Anche in tempi in cui le immagini corrono più
veloci delle parole, la fotografia ha mantenuto una dimensione in cui cercare
la profondità in due semplici coordinate, alla fine. Ridurre uno spazio a tre
dimensioni (più quella, non relativa, del tempo) a un ordine verticale e
orizzontale, dove si concentra lo sguardo, la luce, l’impressione e insieme
cercare di saldare “realtà e immagine nella nostra società”, come dice il
sottotitolo di Sulla fotografia, è ancora qualcosa che merita di essere
considerato niente altro che arte anche quando lo scopo, l’obiettivo è diverso
perché comunque “la fotografia è diventata uno dei principali meccanismi per
provare qualcosa, per dare una sembianza di partecipazione”. Va ricordato che Sulla
fotografia
è del 1977 e se Susan Sontag non poteva immaginare cosa sarebbe successo con la
rete in tutte le sue derivazioni, aveva già compreso, e molto bene, cosa stava
facendo l’altro strumento che ha fagocitato le immagini e la nostra stessa
percezione, perché “la televisione è un susseguirsi ininterrotto di immagini,
ognuna delle quali cancella quella che la precede” e non è una constatazione
relativa. Nella sua prospettiva “la realtà è sempre letta attraverso i rapporti
che ne forniscono le immagini” e le analisi allineate da Sulla fotografia sono impietose: “le
immagini paralizzano. Le immagini anestetizzano” ed è dunque una sorta di
filosofia dell’ottica, un’etica della visione quella che viene sottolineata
perché “collezionare fotografie è collezionare il mondo”. Se è vero, non è così
lineare dato che, come scrive Susan Sontag, la fotografia consiste comunque “in
uno spiegamento di frammenti casuali, in un modo di misurarsi con il mondo che
è insieme infinitamente allettante e intensamente riduttivo”. Si capisce allora
il senso della definizione, citata a proposito, che Berenice Abbott offre del
fotografo come “l’essere contemporaneo per eccellenza; attraverso i suoi occhi
l’oggi diventa passato” e in effetti Sulla fotografia condensa la pittura, il
cinema, le arti in generale e l’informazione nello specifico perché poi, come
scrive Susan Sontag “il desiderio non ha storia, o almeno è sempre vissuto come
qualcosa che è tutto in primo piano, tutto immediato. E’ suscitato da archetipi
ed è, in tal senso, astratto. I sentimenti morali invece sono radicati nella
storia, dove le persone sono sempre concrete e le situazioni sempre
specifiche”. La conclusione di Susan Sontag è che “noi abbiamo un’idea moderna
del bello, la bellezza non è insita in nulla; bisogna trovarla, con un altro
modo di vedere” e Sulla fotografia finisce con una “breve antologia di citazioni”

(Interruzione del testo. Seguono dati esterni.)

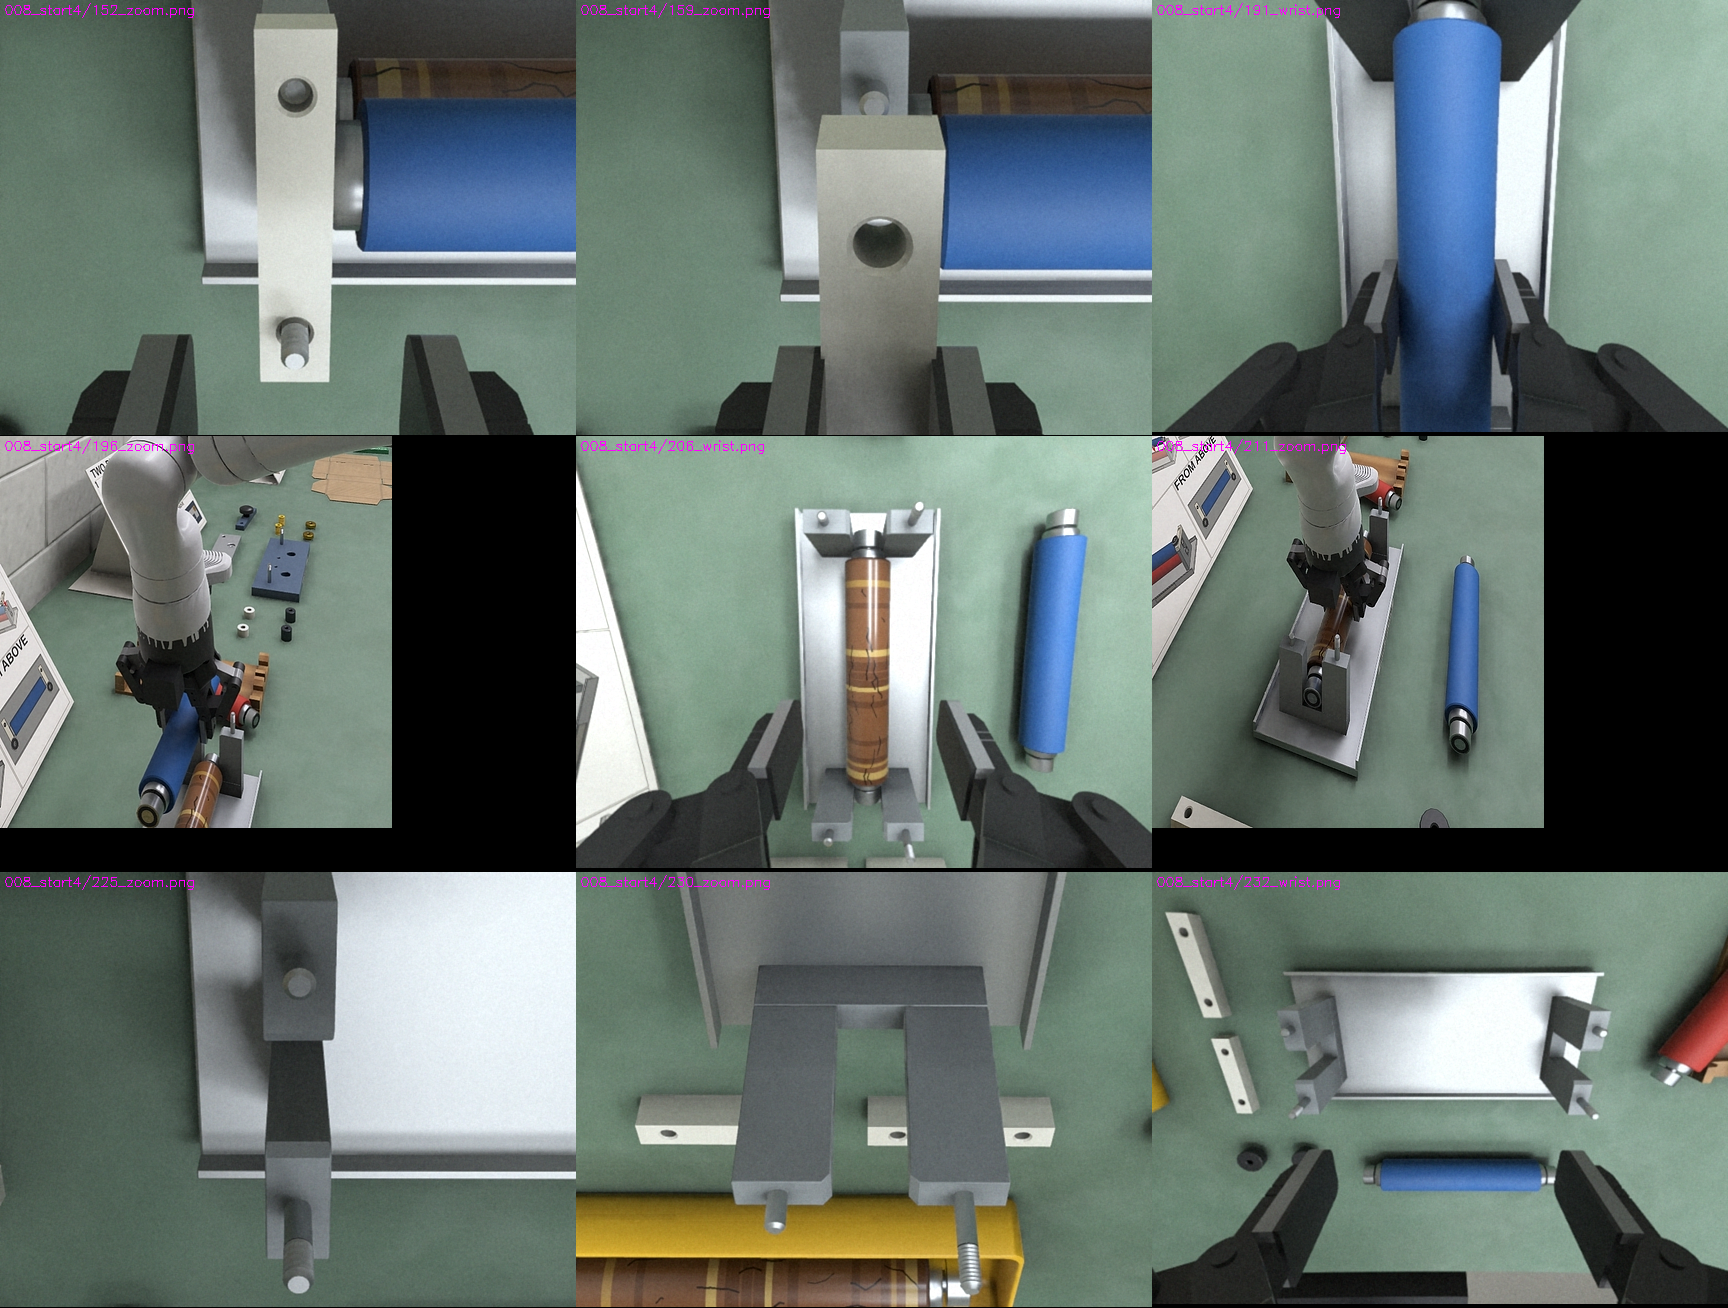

che in realtà costituiscono una solida e coerente appendice di suggerimenti,
una vera e propria mappa per interpretare l’immagine e la realtà. A maggior
ragione se ci si confronta, tra gli altri, con il brevissimo, concreto aforisma
di Frederick Sommer che dice: “La vita non è la realtà. Siamo noi che
infondiamo vita nelle pietre e nei ciottoli”. E’ la sintesi estrema di una
testimonianza che è molto più di un saggio Sulla fotografia.